= Iron aluminide =

Compounds of iron and aluminium

Iron aluminides are intermetallic compounds of iron and aluminium - they typically contain ~18% Al or more.

Good oxide and sulfur resistance, with strength comparable to steel alloys, and low cost of materials have made these compounds of metallurgical interest - however low ductility and issues with hydrogen embrittlement are barriers to their processing and use in structural applications.

==Overview==
High corrosion resistance of iron alloys containing more than 18% aluminium was first noted in the 1930s. Their tensile strength compares favorably with steels, whilst utilizing only common elements; however they have low ductility at room temperature, and strength drops off substantially over 600 °C. The alloys also have good sulfide and oxidation resistance, good wear resistance, and lower density than steels. Peak strength and hardness is reached at the Fe_{3}Al stoichiometric region. Although Al gives corrosion resistance via an oxide film surface, reaction (with water) may also give rise to embrittlement via hydrogen produced in the reaction between Al and H_{2}O.

Chromium (2-6%) improves room temperature ductility. In 1996, Kamey said the mechanism was not fully understood, but offered a hypothesis that it could reduce hydrogen embrittlement via its ability to stabilise the FeAl phase. Other explanations have included that chromium could facilitate slipping via crystal dislocations, and that it could contribute to surface passivation and prevent embrittling water reactions. A disordered alloy (designated FAPY) containing ~16% Al, ~5.4% Cr plus ~0.1% Zr, C, and Y, with ~1% Mo showed much improved ductility, only dropping substantially under ~200C (cf 650C for Fe_{3}Al); this alloy also is cold workable.

===Phases===
Below ~18-20% (atomic) Al the aluminium exists as a solid solution in iron. Above this concentration there are FeAl (B2 phase) and Fe_{3}Al (DO_{3} phase) existing in the form of caesium chloride (CsCl) and α-bismuth trifluoride (BiF_{3}) crystal structures. Above ~550 °C the Fe_{3}Al phase is transformed in FeAl (and Fe).

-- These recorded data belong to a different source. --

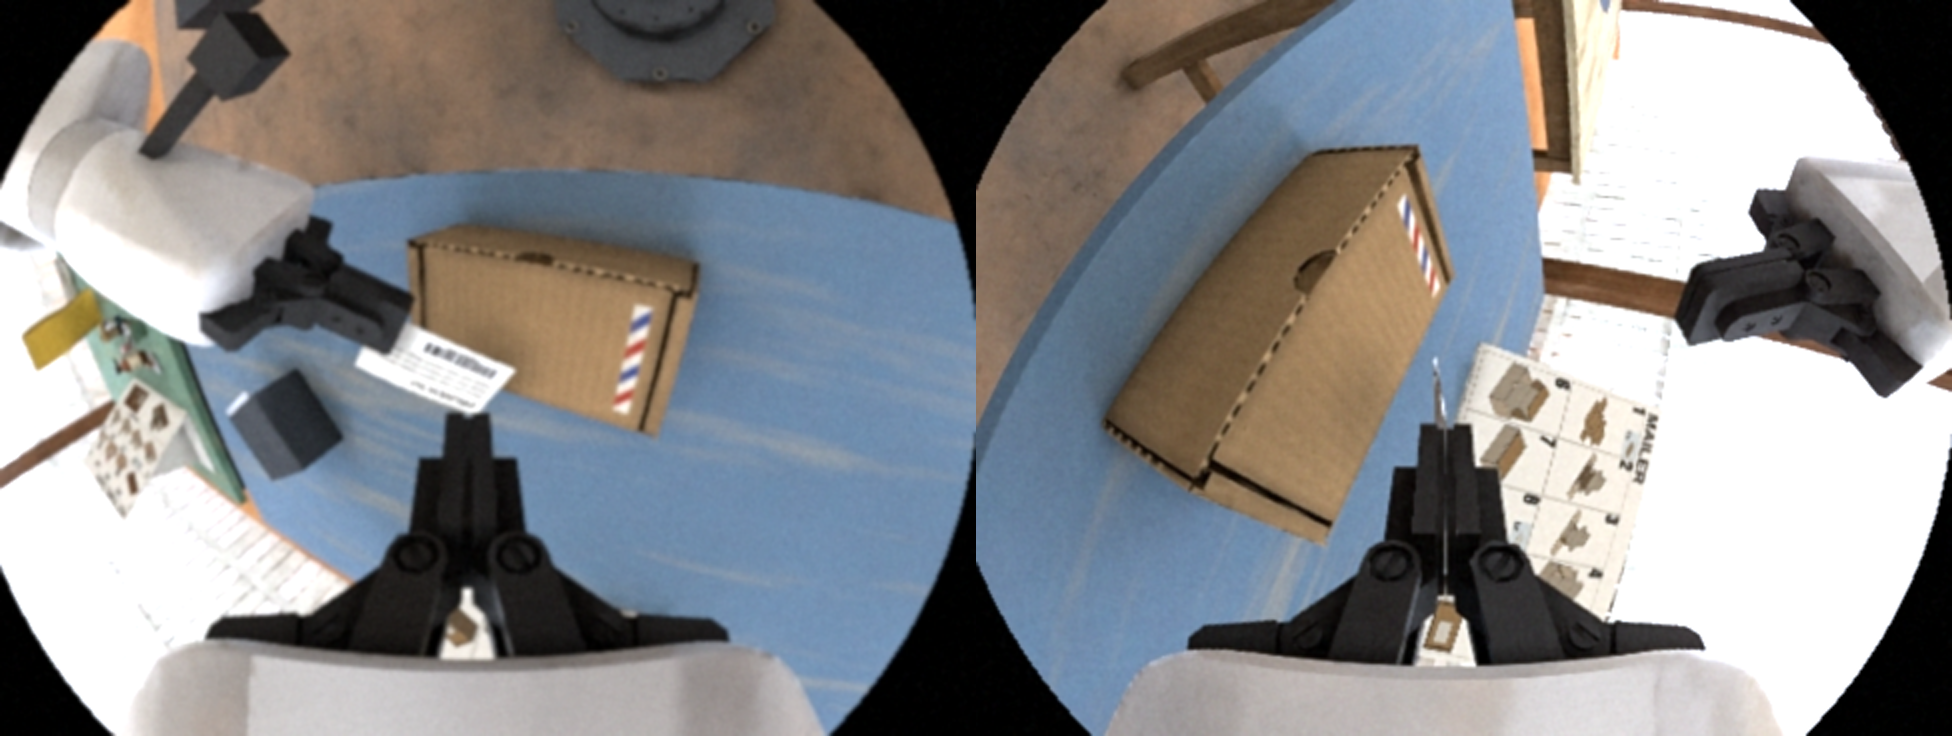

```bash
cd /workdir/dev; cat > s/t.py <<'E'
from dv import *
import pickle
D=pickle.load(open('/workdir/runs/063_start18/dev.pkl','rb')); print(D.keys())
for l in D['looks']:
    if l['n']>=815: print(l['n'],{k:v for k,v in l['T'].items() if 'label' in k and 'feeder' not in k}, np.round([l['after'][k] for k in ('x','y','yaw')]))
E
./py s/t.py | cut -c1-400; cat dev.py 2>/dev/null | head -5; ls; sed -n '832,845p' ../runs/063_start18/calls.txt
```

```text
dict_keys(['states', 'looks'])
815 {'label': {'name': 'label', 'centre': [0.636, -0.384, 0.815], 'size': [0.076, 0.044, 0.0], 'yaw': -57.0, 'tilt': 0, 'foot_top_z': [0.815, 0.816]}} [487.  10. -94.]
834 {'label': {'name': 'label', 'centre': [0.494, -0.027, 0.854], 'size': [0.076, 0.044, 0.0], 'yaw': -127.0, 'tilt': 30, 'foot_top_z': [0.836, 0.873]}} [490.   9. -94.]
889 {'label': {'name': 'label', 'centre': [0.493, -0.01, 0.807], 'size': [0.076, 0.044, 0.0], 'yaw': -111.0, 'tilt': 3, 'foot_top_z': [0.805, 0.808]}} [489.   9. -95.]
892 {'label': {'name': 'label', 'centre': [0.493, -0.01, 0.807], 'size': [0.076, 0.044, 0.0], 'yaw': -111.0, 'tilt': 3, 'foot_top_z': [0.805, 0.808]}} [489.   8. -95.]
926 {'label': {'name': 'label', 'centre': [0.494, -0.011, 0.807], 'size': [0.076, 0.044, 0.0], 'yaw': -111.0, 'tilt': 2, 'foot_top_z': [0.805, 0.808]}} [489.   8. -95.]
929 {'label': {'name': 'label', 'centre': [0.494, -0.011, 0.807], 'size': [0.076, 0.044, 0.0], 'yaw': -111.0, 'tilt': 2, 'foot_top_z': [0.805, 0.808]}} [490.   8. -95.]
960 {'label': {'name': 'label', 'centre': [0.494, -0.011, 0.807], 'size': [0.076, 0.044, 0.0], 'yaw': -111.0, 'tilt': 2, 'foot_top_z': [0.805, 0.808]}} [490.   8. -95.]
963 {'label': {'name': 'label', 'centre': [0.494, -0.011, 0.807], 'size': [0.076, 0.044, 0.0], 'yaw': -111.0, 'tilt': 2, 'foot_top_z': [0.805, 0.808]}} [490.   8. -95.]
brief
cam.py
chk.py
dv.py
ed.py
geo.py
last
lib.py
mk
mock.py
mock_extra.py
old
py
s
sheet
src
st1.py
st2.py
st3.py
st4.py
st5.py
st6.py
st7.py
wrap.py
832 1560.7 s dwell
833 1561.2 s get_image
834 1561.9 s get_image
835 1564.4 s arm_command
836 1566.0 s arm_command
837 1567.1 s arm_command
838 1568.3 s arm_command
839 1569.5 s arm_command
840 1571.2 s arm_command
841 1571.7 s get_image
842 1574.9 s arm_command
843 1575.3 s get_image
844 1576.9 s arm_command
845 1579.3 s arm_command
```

Above ~50% Al (atomic) Fe_{5}Al_{8}, FeAl_{2}, Fe_{2}Al_{5}, and Fe_{4}Al_{13} are also known - the Al rich phases show high brittleness.

===Preparation===
The reaction between Al and Fe to generate iron aluminide is exothermic. Production from direct melting of Al and Fe is economical, but any water in the charge produces issues with the generation of hydrogen which shows solubility in the iron aluminide, leading to gas voids. Blowing with argon or vacuum melting alleviates this.

Large grain size is greatly deleterious to ductility, especially with Fe_{3}Al, and is encountered in cast iron aluminides.

Coatings of iron aluminide can be prepared by chemical vapor deposition onto iron.

===Creep resistance ===
The high corrosion resistance of FeAl alloys make them desirable for high temperature applications in corrosive environments. However, FeAl alloys have intrinsically low creep strength at high temperatures because of the high diffusivity of the B2 structure. In order to be used as a high temperature alloy, FeAl must be treated to increase its creep resistance. The two most common methods to increase the creep resistance of FeAl are solid solution strengthening and precipitation hardening.

Solid solution strengthening was shown to decrease the steady state creep rate and the power law exponent of FeAl by increasing the concentration of other transition metals in a FeAl alloy.  While this did increase the creep strength of the material, it is still limited by the ductility of FeAl, as the strengthened alloy fractured after just 0.3% strain.

Precipitation hardening in FeAl is commonly achieved with two different types of precipitates: oxide particles and carbides. 5 nm Y based oxide particles have been shown to increase the creep resistance of FeAl at temperatures up to 800C. Similarly, Ti based carbides have been shown to have high creep resistance at low stresses, consistent with the precipitation strengthening mechanism. While precipitation strengthening is excellent at increasing creep resistance, the stability of the precipitates at high temperatures is a limiting factor. Carbides can be dissolved into the FeAl and oxide particles can coarsen at temperatures over 1000C. As a result, FeAl alloys have not been effectively strengthened for applications that require temperatures higher than 1000C and different strategies will be needed to further increase the possible operating temperature.

== Uses ==
Potential uses for iron alumides include: electrical heating elements, piping and other work for high temperature process including piping for coal gasification and for superheater and re-heater tubes. It has also been suggested as a structural material for lunar use. Thanks to the good combination of mechanical and oxidation properties, iron aluminide has been successfully used as a binder phase for tungsten carbides. Also, replacing Cobalt in conventional WC-Co cermets with FeAl in the Laser cladding process caused improving oxidation and wear properties.